Advanced neuroimaging and its role in predicting neurodevelopmental outcomes in very preterm infants
Introduction
Every year in the United States, more than 100,000 babies are born very preterm (at ≤32 weeks gestational age). Up to 35% of these infants develop cognitive, behavioral, and/or psychological abnormalities and 10% develop cerebral palsy (CP), thereby increasing their risk for poor educational, health, and social outcomes.1, 2, 3 The continuing high incidence of preterm births in the United States and worldwide—1 out of every 9 births4—coupled with improving survival rates that exceed 90% in developed countries is contributing to an increased prevalence of survivors with such neurodevelopmental impairments (NDI).5, 6 The societal economic impact of lifetime care for persons born with CP and cognitive deficits in the United States is estimated to be $15 billion and $64 billion annually, respectively.7
Children with CP typically do not receive a clinical diagnosis until 2 years of age.

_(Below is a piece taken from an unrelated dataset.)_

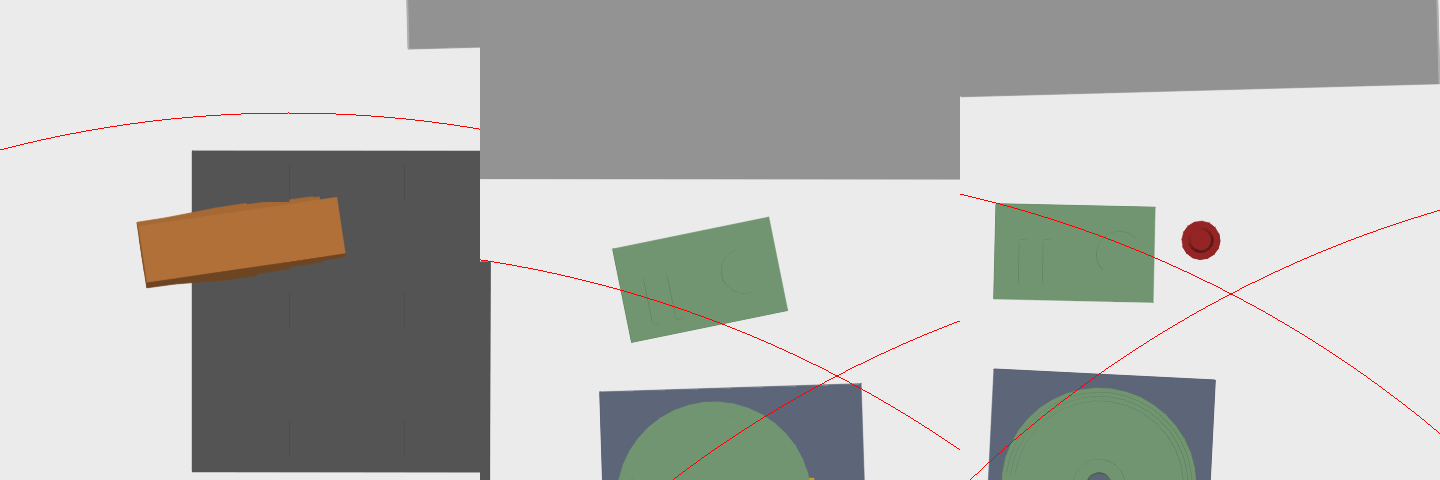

Cognitive deficits and behavioral/psychological abnormalities cannot be reliably diagnosed until 3–5 years of age.8, 9, 10 Yet, in the first 3 years after birth, the brain undergoes dramatic growth, and trillions of synaptic connections are laid down.11 These sensitive early years are critical for neuroplasticity.12 Early diagnosis of developmental disabilities using traditional means is however unlikely because neurologic function is still very immature at birth. Development of imaging prognostic biomarkers at birth could fill this critical need for early diagnosis. Such an advance would facilitate targeted delivery of evidence-based infant stimulation programs or new neuroprotective interventions13, 14, 15 after neonatal intensive care unit (NICU) discharge to preserve brain development and/or promote neuroplasticity. Prognostic biomarkers could also be developed into surrogate endpoints of NDI at term-equivalent age (TEA) for more efficient testing of neuroprotective clinical trials during the initial neonatal intensive care stay.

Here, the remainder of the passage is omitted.